時代とともに変化はするものの、やはり古来にそれだけの種類があったと言うことには、それだけの意味があるからだと思います。

またそれらを知ることで技術と知識の幅、鍼の奥深さも広がります。ですので、なかなか機会は少ないですが特殊な九鍼も学ぶことも大事だと考えます。

実際に体験する

太い鍼や長い鍼はインパクトが強いので鍼灸師であってもみたらビックリします。そのインパクトから敬遠して使わない先生も多いです。

でも実際に受けてみると随分と印象が違います。私は学生のときから少し触れる機会があったので、他の先生よりは抵抗がなかったからかもしれません。

今日も30番(ステンレス)という通常に使う鍼よりも少し太いものを自分の足で練習しました。これも上手に刺すとほぼ無痛で刺すことができます。

大鍼

普段に使う鍼が一番下です。今回に練習で刺したのは一番上の鍼です。

鍼 大鍼 員利鍼の画像

頑固な腰痛など、細い鍼でアプローチするよりもこういった少し太い鍼や以下のような員利鍼(えんりしん)が良い場合もあります。

員利鍼(えんりしん)

嫌だと言う人に無理に使うことはありあせんが、患者さんは「治るのであればどんな方法でも良いのでやってください。」という方も多いです。

巨鍼 長鍼の画像

実際に自分で受けてみると良いと思います。太い鍼や長い鍼も見た目ほど怖いものではありません。

何でもできた方がいい

私は施術で使うかどうかは別にして、できないよりはできた方がいいのではないかと思います。

・できるけどやらない → やった上で否定する

・できないからやらない → やらないで否定する

このふたつは大きくことなると思います。やった上でやらないという選択はありだと思います。

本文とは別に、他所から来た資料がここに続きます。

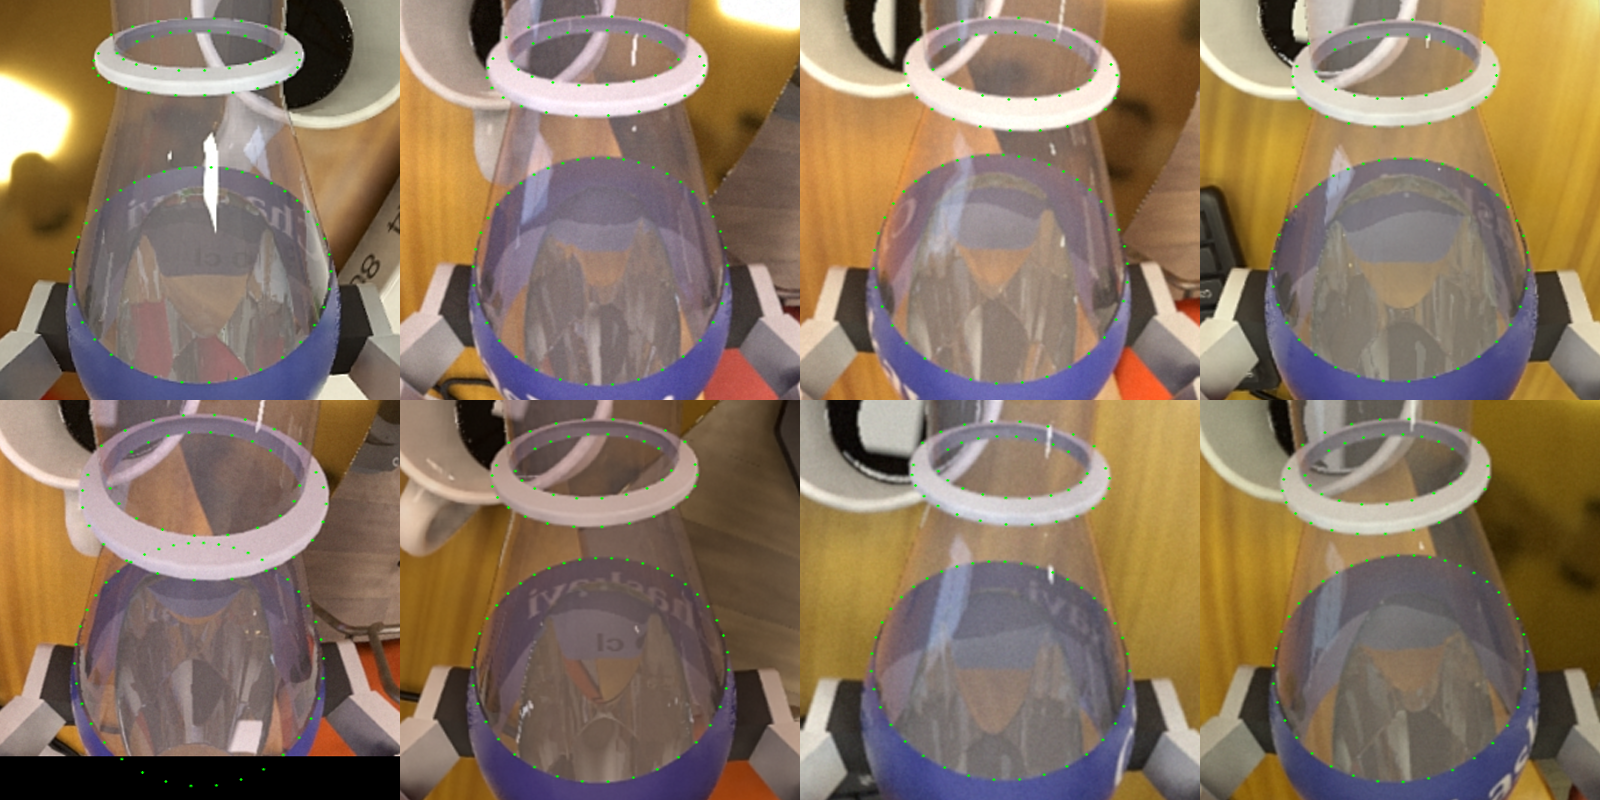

(東洋医学や古典もやらずに否定する鍼灸師が多いですが、もったいないなぁーと感じてます。やった上で役にたたないと言っている先生には、否定していてもそれだけの経験値はきちんと入っています。後者の先生の役に立たない発言は鵜呑みにしてはいけません。)

またひとつ前の投稿でもかきましたが、鍼灸にはイメージや意識も大きく関係します。経験値の幅というのは鍼を刺すときの効果にも関係します。

太い鍼の経験がある人はその意識を細い鍼でものせていけますし、深い鍼をできる人はその意識を浅い鍼や刺さない鍼をするときでものせていけます。

細い鍼でも太い鍼のような効果、浅い鍼でも深い鍼のような効果というとわかりやすでしょうか。

ですので刺さないテイ鍼を極めたいという先生こそ、深い鍼や太い鍼も経験された方がいいと思います。

経験値の多さというのは、鍼の奥深さとなり施術の効果に大きく影響します。

必要に応じて必要な鍼の施術ができることは大事だと思いますし、同じ1本の鍼の効果や深さを高めるために私も練習しています。

まだまだ私も太い鍼や長い鍼は使いこなせるところにいたっていないのですが、鍼の奥深さにもっと気づけるように努力したいと思います。